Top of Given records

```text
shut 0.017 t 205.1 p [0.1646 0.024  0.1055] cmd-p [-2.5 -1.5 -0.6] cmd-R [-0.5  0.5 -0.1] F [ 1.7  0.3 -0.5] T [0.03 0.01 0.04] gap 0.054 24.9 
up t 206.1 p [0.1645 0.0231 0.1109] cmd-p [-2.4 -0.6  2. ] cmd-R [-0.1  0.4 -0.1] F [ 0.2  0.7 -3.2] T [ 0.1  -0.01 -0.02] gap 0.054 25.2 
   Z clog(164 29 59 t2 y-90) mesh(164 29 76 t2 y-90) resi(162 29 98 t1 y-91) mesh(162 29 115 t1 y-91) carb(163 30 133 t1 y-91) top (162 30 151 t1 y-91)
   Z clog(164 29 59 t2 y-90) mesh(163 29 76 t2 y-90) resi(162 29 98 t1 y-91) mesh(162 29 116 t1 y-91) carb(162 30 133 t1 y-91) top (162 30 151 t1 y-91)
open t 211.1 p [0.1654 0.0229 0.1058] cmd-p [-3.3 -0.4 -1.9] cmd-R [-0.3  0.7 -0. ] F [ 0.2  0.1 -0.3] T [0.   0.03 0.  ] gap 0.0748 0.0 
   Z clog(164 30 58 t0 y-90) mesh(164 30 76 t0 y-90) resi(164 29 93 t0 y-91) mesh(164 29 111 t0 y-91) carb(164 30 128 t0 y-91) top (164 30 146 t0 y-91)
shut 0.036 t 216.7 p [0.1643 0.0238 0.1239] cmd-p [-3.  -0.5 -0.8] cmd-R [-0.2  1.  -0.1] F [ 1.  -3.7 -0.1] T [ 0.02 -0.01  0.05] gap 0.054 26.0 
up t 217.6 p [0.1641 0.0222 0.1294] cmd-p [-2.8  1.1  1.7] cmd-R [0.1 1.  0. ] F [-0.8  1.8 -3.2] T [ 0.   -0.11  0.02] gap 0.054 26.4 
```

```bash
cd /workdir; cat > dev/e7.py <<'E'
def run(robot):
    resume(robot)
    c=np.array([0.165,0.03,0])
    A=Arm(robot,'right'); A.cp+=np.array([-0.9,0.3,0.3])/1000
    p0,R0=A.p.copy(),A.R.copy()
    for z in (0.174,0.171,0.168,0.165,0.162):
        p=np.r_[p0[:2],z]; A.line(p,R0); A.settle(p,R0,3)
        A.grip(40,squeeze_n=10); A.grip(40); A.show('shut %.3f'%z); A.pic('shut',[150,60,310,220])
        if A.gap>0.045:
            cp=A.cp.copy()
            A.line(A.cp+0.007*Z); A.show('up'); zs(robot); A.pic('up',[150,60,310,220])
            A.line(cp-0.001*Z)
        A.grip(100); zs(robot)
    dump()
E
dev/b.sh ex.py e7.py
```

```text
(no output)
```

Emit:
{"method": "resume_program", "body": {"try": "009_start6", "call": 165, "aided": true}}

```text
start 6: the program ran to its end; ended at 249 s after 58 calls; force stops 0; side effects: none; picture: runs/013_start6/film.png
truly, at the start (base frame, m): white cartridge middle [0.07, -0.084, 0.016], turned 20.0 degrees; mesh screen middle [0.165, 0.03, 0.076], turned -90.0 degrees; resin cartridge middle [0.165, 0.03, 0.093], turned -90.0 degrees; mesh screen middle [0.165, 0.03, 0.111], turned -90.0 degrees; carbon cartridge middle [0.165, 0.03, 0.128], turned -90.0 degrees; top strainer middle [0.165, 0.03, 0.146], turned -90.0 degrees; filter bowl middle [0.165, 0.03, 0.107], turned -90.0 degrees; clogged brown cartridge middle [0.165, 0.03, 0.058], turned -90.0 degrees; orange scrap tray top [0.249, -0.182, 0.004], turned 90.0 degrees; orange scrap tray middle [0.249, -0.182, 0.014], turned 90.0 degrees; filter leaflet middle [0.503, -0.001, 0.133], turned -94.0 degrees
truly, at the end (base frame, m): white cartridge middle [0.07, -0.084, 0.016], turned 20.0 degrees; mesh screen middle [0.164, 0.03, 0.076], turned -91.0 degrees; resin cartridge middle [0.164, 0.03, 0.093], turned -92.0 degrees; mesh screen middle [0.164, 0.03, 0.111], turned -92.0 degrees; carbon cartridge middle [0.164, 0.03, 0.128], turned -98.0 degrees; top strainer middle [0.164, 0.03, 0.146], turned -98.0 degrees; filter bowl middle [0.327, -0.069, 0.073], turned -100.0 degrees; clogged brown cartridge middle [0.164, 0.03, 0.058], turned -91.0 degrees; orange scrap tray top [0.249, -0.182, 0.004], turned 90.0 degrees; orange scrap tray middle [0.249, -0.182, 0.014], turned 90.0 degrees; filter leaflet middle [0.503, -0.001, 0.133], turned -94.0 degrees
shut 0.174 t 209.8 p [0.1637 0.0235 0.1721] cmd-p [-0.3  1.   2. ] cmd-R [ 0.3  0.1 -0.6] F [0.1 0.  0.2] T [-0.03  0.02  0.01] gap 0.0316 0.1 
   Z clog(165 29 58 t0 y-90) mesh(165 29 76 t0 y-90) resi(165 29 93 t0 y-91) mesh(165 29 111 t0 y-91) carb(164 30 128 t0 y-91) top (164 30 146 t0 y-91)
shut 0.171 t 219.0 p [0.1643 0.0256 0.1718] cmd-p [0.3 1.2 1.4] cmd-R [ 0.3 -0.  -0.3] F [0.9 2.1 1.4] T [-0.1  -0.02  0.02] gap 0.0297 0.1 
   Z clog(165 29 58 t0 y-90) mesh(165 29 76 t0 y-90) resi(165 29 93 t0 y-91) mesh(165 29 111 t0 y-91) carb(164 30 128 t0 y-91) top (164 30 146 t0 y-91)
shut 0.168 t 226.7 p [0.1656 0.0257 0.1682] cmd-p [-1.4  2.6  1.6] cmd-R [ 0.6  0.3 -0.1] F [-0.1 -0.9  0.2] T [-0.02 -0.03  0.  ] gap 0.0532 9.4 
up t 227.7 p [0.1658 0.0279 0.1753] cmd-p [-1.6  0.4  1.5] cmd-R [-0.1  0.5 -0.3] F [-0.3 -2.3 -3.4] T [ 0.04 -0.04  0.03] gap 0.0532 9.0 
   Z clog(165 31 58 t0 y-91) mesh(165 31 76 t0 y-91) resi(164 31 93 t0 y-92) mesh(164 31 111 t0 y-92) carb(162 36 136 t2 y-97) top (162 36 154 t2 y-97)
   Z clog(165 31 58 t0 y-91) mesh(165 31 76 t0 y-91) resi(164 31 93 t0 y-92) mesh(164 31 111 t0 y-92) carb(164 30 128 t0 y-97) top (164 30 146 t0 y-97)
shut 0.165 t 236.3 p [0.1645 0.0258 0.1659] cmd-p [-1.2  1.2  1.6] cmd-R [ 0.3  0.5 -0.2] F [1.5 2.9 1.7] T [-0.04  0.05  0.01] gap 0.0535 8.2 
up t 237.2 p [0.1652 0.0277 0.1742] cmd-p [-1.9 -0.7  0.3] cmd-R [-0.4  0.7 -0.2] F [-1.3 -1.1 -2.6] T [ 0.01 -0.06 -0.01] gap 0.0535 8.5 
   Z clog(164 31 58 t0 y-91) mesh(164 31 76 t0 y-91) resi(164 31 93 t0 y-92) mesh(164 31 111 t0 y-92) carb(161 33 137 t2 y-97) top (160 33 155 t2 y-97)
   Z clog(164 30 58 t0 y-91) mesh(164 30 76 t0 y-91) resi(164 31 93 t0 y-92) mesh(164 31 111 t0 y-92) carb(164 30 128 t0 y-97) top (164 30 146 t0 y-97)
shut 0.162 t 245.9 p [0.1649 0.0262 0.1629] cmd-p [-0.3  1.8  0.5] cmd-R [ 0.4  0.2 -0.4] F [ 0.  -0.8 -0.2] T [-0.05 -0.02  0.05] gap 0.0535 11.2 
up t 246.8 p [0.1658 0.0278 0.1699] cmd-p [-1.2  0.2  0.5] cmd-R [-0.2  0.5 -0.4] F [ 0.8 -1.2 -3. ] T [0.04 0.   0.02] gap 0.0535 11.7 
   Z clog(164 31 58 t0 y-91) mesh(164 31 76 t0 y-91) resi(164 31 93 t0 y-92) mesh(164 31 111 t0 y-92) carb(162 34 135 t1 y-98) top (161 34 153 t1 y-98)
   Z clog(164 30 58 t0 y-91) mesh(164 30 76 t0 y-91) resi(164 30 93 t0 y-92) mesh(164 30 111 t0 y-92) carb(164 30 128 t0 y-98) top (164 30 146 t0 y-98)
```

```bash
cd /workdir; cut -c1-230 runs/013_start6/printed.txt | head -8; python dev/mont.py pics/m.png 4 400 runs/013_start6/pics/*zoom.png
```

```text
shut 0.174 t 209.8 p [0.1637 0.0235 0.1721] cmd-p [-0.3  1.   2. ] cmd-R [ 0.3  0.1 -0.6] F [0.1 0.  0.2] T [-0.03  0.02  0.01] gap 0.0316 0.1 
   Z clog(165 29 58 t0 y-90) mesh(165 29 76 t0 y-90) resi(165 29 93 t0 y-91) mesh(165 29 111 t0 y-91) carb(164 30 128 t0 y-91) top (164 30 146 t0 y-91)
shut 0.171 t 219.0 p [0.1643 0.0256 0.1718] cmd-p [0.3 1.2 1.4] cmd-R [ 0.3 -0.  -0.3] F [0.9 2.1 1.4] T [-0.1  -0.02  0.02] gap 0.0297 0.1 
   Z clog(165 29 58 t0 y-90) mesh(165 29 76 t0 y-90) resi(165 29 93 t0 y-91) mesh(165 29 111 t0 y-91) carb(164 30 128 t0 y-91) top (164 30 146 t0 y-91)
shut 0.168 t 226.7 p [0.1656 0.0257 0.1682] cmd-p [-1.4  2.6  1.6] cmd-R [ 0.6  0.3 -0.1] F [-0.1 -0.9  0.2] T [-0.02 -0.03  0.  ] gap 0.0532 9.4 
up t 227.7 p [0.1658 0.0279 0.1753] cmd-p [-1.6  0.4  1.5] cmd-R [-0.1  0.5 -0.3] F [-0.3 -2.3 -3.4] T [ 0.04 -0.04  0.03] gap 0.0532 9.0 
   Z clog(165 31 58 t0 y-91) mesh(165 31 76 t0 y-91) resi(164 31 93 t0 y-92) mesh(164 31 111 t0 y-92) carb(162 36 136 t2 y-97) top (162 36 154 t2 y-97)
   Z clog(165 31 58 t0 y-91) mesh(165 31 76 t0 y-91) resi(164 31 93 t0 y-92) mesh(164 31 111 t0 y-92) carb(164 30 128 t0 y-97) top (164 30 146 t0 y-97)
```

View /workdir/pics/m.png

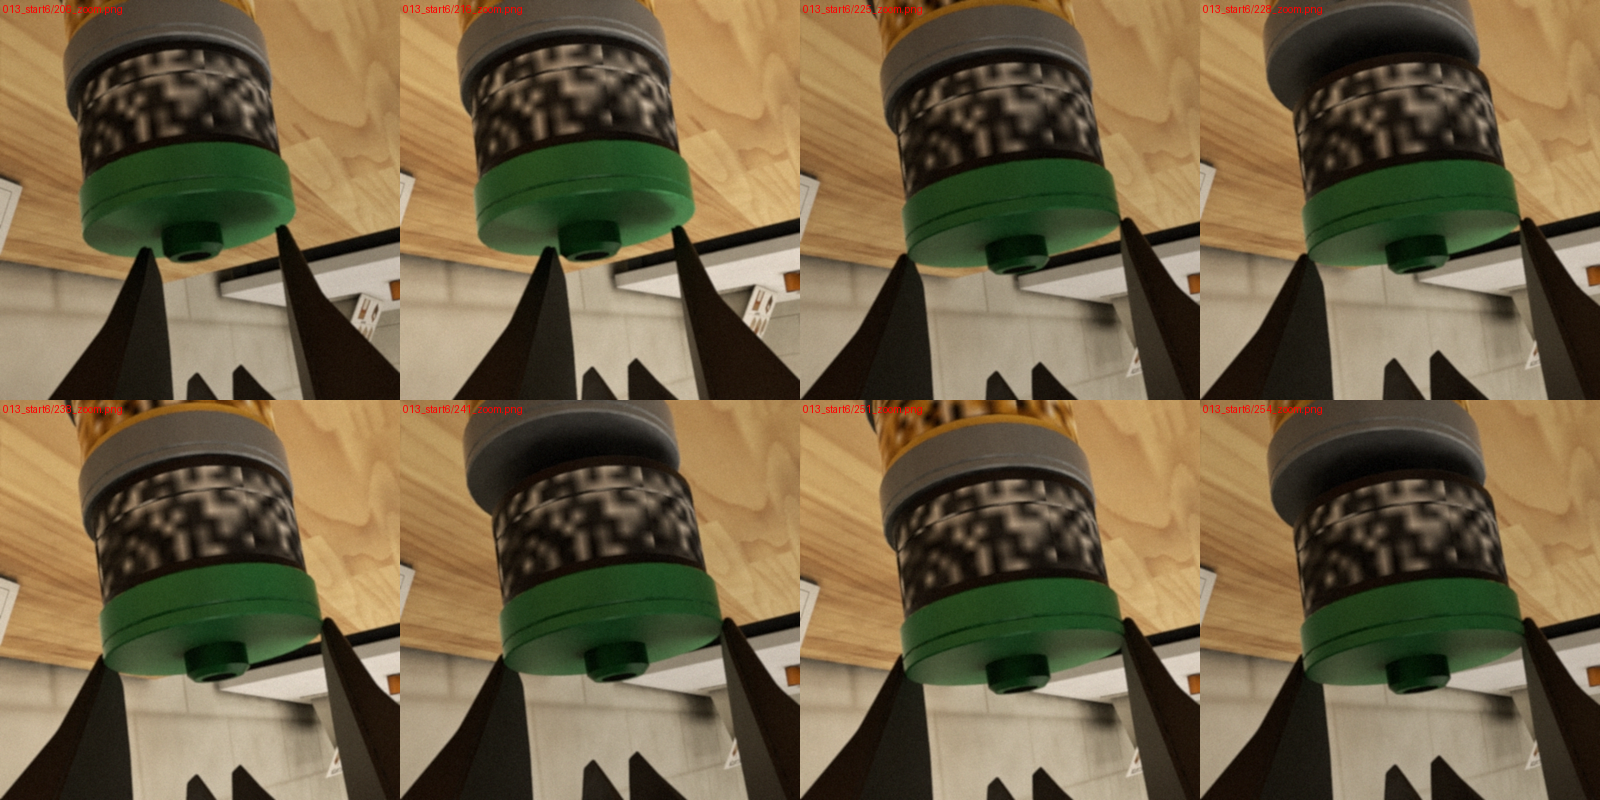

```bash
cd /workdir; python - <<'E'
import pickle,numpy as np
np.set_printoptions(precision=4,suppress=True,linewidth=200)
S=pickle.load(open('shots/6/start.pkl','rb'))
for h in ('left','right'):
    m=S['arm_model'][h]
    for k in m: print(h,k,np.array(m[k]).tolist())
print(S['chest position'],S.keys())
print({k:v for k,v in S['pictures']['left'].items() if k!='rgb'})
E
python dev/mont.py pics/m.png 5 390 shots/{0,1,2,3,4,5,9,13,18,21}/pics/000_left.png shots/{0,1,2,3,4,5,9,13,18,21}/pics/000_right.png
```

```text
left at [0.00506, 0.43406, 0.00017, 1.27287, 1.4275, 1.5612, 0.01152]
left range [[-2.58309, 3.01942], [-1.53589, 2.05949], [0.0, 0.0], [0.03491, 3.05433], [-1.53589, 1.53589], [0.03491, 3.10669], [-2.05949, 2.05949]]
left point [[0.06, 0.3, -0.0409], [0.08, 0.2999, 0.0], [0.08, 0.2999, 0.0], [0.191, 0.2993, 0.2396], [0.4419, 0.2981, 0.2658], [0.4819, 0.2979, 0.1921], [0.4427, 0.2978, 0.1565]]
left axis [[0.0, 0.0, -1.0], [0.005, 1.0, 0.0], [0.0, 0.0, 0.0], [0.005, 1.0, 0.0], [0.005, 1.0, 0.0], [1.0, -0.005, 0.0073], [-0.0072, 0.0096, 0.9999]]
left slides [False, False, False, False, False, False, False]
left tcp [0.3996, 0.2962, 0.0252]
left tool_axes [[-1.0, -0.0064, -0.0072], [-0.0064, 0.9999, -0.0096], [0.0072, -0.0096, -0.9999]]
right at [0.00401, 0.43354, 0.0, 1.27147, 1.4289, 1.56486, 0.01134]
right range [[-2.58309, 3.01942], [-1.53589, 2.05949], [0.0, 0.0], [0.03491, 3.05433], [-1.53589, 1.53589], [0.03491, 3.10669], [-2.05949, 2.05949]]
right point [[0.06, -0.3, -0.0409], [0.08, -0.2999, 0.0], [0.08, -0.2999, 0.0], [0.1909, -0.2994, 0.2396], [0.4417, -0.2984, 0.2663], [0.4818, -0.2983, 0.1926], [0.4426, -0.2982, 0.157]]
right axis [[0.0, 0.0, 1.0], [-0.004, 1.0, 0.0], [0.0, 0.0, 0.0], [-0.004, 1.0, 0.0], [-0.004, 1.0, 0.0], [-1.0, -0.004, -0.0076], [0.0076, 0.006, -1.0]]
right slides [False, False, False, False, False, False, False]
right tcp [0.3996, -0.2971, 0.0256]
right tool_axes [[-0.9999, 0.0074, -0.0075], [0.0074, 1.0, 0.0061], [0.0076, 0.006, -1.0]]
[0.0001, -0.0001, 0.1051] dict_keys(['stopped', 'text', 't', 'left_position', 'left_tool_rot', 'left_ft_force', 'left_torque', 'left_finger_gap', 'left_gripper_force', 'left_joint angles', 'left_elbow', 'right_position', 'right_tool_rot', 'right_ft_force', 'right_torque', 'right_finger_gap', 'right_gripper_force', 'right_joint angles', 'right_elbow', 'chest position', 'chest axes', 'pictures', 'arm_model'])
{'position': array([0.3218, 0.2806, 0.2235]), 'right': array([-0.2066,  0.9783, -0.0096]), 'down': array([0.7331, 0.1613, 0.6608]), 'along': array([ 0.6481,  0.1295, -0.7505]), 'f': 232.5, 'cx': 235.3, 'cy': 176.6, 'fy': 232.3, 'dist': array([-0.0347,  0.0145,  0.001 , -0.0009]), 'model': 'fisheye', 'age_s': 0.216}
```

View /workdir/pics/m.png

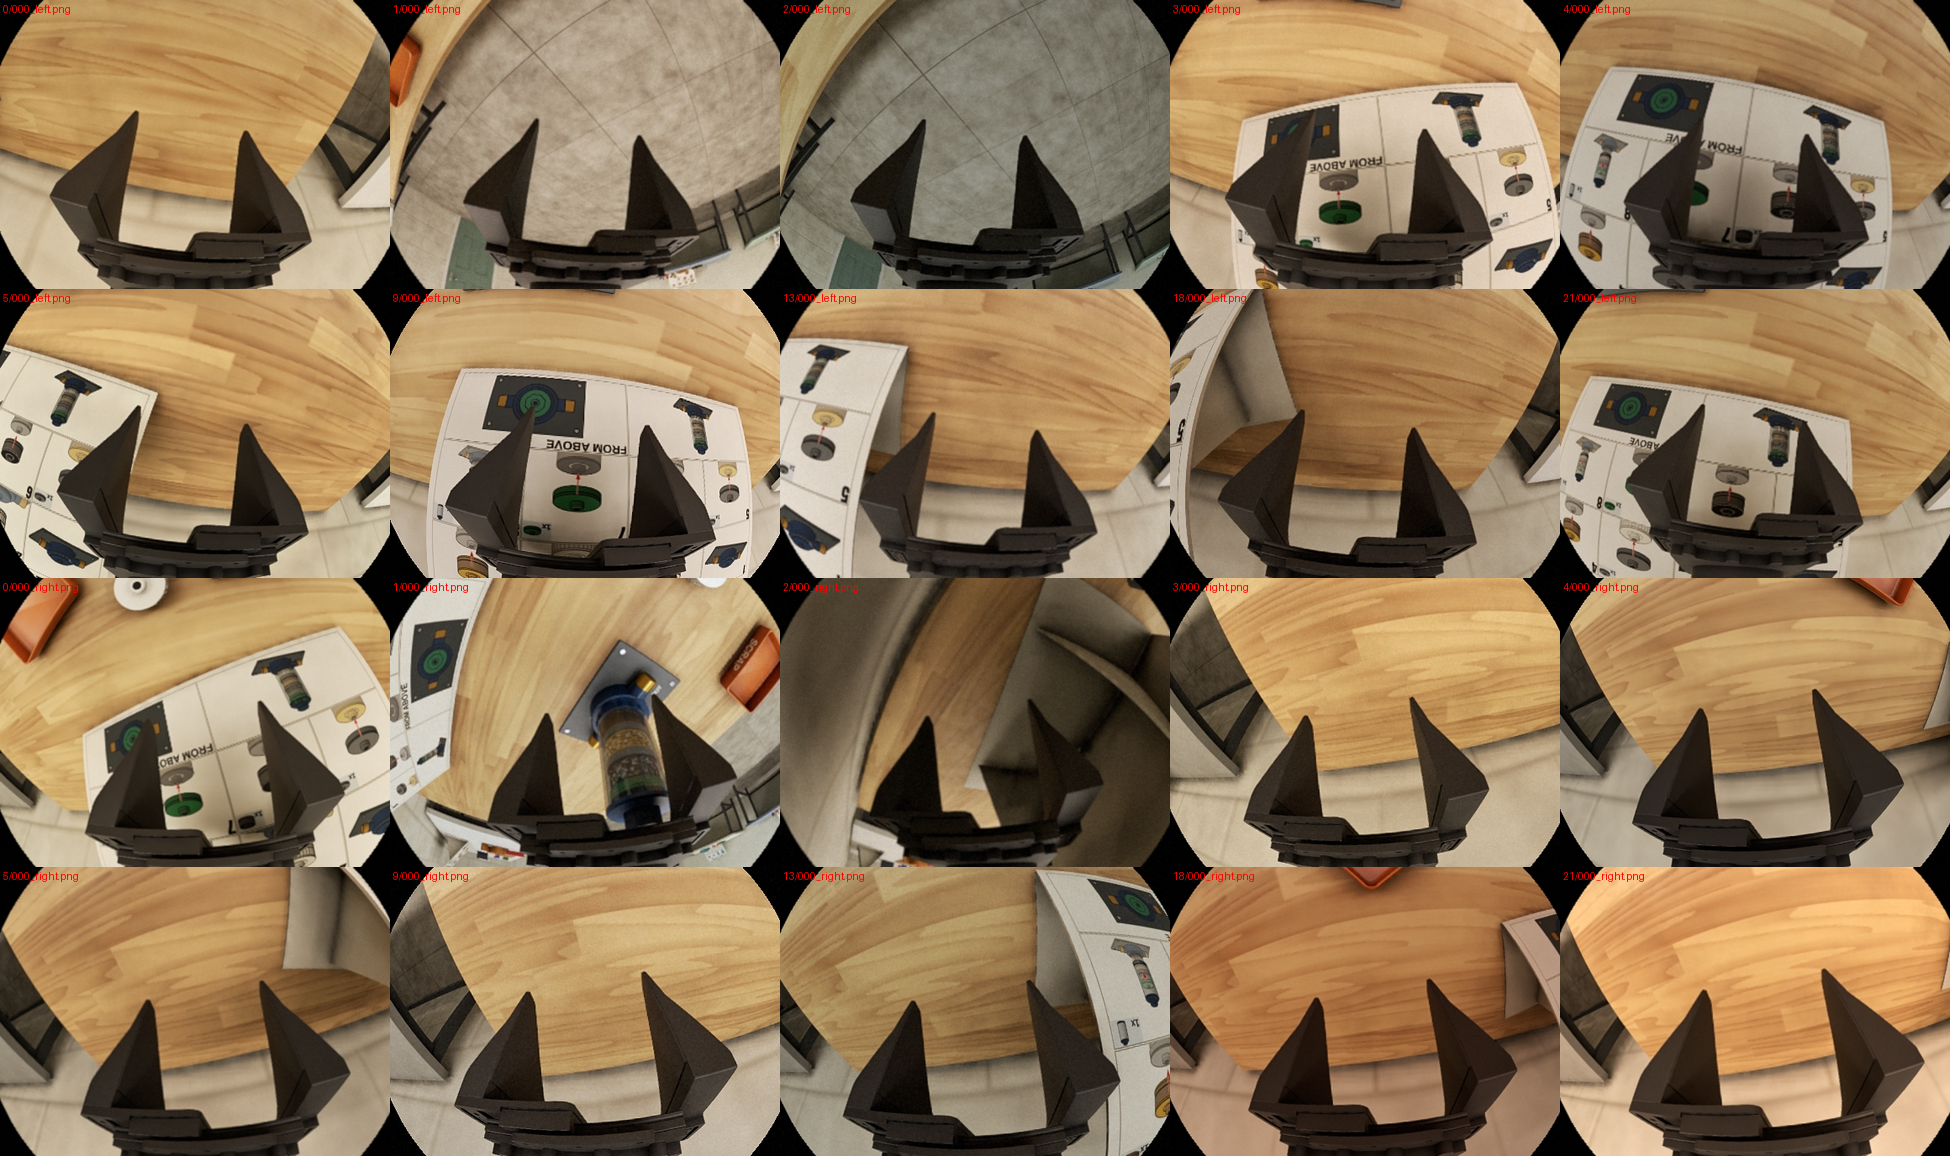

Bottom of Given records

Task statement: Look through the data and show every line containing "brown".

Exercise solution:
truly, at the start (base frame, m): white cartridge middle [0.07, -0.084, 0.016], turned 20.0 degrees; mesh screen middle [0.165, 0.03, 0.076], turned -90.0 degrees; resin cartridge middle [0.165, 0.03, 0.093], turned -90.0 degrees; mesh screen middle [0.165, 0.03, 0.111], turned -90.0 degrees; carbon cartridge middle [0.165, 0.03, 0.128], turned -90.0 degrees; top strainer middle [0.165, 0.03, 0.146], turned -90.0 degrees; filter bowl middle [0.165, 0.03, 0.107], turned -90.0 degrees; clogged brown cartridge middle [0.165, 0.03, 0.058], turned -90.0 degrees; orange scrap tray top [0.249, -0.182, 0.004], turned 90.0 degrees; orange scrap tray middle [0.249, -0.182, 0.014], turned 90.0 degrees; filter leaflet middle [0.503, -0.001, 0.133], turned -94.0 degrees
truly, at the end (base frame, m): white cartridge middle [0.07, -0.084, 0.016], turned 20.0 degrees; mesh screen middle [0.164, 0.03, 0.076], turned -91.0 degrees; resin cartridge middle [0.164, 0.03, 0.093], turned -92.0 degrees; mesh screen middle [0.164, 0.03, 0.111], turned -92.0 degrees; carbon cartridge middle [0.164, 0.03, 0.128], turned -98.0 degrees; top strainer middle [0.164, 0.03, 0.146], turned -98.0 degrees; filter bowl middle [0.327, -0.069, 0.073], turned -100.0 degrees; clogged brown cartridge middle [0.164, 0.03, 0.058], turned -91.0 degrees; orange scrap tray top [0.249, -0.182, 0.004], turned 90.0 degrees; orange scrap tray middle [0.249, -0.182, 0.014], turned 90.0 degrees; filter leaflet middle [0.503, -0.001, 0.133], turned -94.0 degrees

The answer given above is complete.